Ceramic studio safety

YOU DON'T MAKE IT THROUGH THE Kenmore-Town of Tonawanda schools without getting some clay under your fingernails. Working with ceramics is a fifty-year tradition and source of pride in this upstate New York district. An integral part of our curriculum, it helps youngsters understand three-dimensionally and expands their awareness of what they are capable of achieving. Students have an opportunity to marue and grow with popular courses on elementary, middle and high school levels. It's not unusual for graduates to win scholarships and continue their studies at college. Many enter art careers.
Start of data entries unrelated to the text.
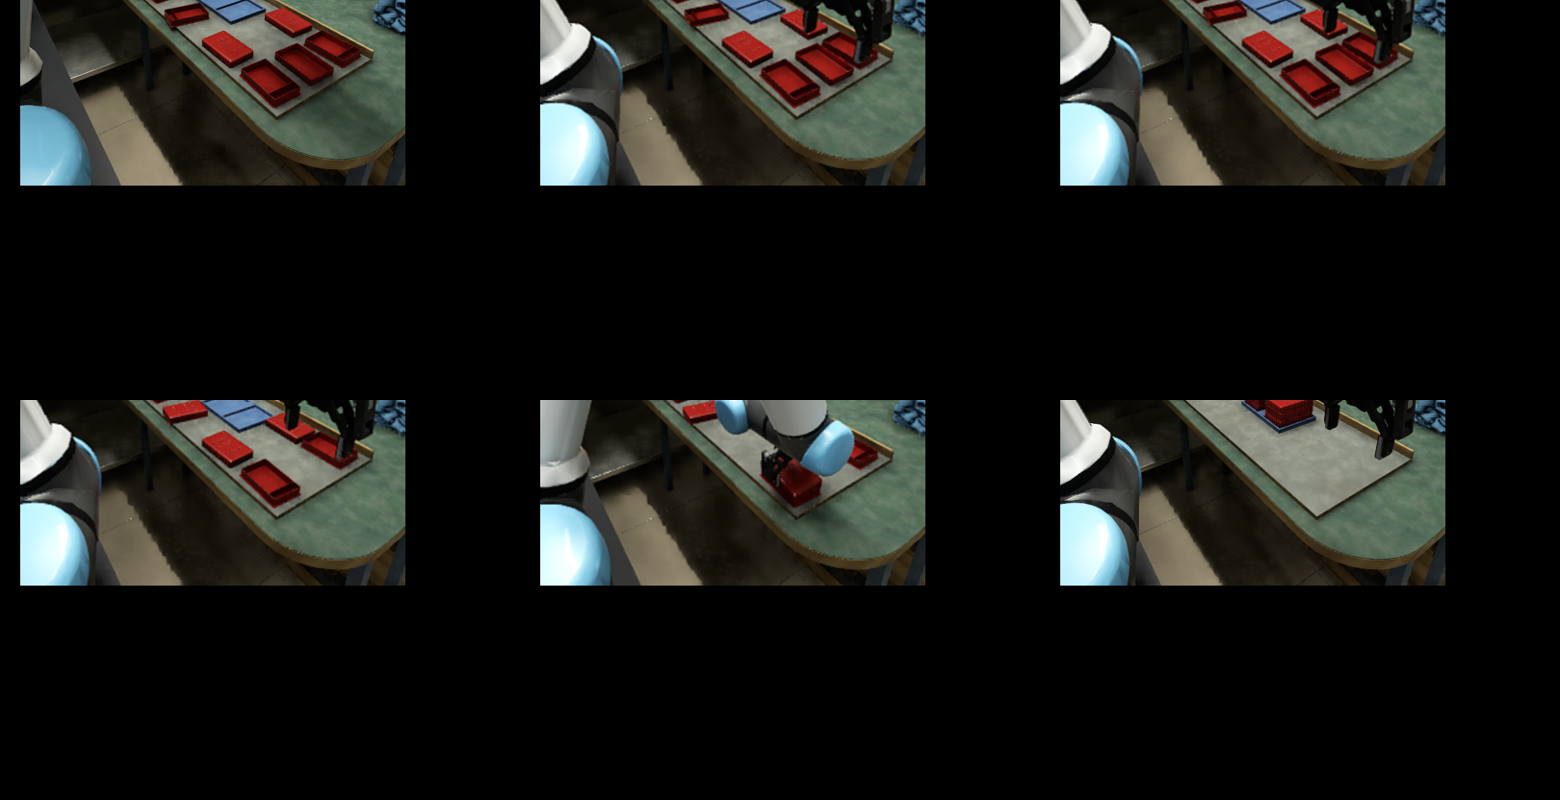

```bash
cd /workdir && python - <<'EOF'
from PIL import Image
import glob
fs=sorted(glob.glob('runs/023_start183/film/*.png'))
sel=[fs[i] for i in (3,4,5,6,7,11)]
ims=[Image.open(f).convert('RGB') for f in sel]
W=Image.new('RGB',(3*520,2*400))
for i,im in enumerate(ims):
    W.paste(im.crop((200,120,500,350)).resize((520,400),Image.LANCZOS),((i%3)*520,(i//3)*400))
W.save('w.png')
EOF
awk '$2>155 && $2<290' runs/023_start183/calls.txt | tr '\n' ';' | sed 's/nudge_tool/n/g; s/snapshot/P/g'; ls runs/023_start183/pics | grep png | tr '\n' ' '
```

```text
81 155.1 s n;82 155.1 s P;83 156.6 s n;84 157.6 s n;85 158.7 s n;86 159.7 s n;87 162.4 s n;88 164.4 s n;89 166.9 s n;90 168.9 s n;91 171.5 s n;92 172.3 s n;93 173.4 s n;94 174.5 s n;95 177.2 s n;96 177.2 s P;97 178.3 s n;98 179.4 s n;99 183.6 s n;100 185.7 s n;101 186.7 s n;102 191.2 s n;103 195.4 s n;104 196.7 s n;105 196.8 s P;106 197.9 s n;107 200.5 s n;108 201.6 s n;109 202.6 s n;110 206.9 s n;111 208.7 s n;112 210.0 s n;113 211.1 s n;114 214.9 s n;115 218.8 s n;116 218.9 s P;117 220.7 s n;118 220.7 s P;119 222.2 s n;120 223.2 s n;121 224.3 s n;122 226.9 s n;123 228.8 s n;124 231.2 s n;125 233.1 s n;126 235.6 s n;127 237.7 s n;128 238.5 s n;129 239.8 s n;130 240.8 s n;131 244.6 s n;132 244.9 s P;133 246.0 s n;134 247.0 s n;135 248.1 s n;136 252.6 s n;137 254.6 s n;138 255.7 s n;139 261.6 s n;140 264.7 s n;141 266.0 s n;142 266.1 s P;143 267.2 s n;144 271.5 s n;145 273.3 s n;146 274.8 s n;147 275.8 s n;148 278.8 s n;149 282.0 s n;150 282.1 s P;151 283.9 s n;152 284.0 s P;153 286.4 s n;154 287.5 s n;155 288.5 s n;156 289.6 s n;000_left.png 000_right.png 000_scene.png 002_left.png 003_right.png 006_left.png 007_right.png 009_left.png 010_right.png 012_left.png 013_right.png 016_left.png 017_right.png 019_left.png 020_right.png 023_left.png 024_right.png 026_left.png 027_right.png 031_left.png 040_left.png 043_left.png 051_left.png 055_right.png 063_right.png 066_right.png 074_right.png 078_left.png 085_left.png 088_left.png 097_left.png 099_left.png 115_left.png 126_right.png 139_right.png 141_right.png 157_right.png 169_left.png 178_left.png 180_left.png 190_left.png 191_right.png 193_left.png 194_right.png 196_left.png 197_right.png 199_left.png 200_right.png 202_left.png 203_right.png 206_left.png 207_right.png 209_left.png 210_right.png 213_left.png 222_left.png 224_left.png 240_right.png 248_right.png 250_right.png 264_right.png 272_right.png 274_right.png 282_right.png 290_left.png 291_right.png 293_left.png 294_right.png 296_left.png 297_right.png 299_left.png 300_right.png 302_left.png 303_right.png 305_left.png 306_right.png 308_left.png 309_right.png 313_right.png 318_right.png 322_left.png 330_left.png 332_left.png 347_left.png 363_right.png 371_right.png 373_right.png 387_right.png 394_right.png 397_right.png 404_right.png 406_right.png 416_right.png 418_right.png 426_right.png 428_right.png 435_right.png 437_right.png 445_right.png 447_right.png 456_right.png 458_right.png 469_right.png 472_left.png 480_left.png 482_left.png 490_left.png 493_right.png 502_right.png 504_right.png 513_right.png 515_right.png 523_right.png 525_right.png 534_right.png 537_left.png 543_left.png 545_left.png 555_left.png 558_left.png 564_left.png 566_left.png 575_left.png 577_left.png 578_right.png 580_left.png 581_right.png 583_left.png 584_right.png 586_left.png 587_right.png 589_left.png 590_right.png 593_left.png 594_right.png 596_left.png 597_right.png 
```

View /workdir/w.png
In good measure, the program's success is supported by our record of safety in working with studio equipment. We have long been aware of the potential risks associated with kiln use. worn out equipment is quickly replaced, not always with the "newest and latest," but with what we feel best matches our needs. In any classroom setting, it is important to provide as much safety as possible, both for students and faculty. Because of our heavy kiln use, proper ventilation of work areas has always been a concern. As in other school systems, kilns are often placed in general purpose workrooms that are used constantly, not only for ceramics, but for drawing, painting and other studies. Teachers frequently spend the entire day in the same room. For many years, we used the only available alternatives--open windows and roof ducts. This was not always an effective answer. Odors and fumes would usually dissipate throughout the studio before being evacuated.

Several years ago, we were preparing to embark upon another round of kiln replacement. At about the same time, I heard of a new ventilating method developed by a local ceramic artist. His solution was said to be much more effective than total room ventilation and very economical to operate.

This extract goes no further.